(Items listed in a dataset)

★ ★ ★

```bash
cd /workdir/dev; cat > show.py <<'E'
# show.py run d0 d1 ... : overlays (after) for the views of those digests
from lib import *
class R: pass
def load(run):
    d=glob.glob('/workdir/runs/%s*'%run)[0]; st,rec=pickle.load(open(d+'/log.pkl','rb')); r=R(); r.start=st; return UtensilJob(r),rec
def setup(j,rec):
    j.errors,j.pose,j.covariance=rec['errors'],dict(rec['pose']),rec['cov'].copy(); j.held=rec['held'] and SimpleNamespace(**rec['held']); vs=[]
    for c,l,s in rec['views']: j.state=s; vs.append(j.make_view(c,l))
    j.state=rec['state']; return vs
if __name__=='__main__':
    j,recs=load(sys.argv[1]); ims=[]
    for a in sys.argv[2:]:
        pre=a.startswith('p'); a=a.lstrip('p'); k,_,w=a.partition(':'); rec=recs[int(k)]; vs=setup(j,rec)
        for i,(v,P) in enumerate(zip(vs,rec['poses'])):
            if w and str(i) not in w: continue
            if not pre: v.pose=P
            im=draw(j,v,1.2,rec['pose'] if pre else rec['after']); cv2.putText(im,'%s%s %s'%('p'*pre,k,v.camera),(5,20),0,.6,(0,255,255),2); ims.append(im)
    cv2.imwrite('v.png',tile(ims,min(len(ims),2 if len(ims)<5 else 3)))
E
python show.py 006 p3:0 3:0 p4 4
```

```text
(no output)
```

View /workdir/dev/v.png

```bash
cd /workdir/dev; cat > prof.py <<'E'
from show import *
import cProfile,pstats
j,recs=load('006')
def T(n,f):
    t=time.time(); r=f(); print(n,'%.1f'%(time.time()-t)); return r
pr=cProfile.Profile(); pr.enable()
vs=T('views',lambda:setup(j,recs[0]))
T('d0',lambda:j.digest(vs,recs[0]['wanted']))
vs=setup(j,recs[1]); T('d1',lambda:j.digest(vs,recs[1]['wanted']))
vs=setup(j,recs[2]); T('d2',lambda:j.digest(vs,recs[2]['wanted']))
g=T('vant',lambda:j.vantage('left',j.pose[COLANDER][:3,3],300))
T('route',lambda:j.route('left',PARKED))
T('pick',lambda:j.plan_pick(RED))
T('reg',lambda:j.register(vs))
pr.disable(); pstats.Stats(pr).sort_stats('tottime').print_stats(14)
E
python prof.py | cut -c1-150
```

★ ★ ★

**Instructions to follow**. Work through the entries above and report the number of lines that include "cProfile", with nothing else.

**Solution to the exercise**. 2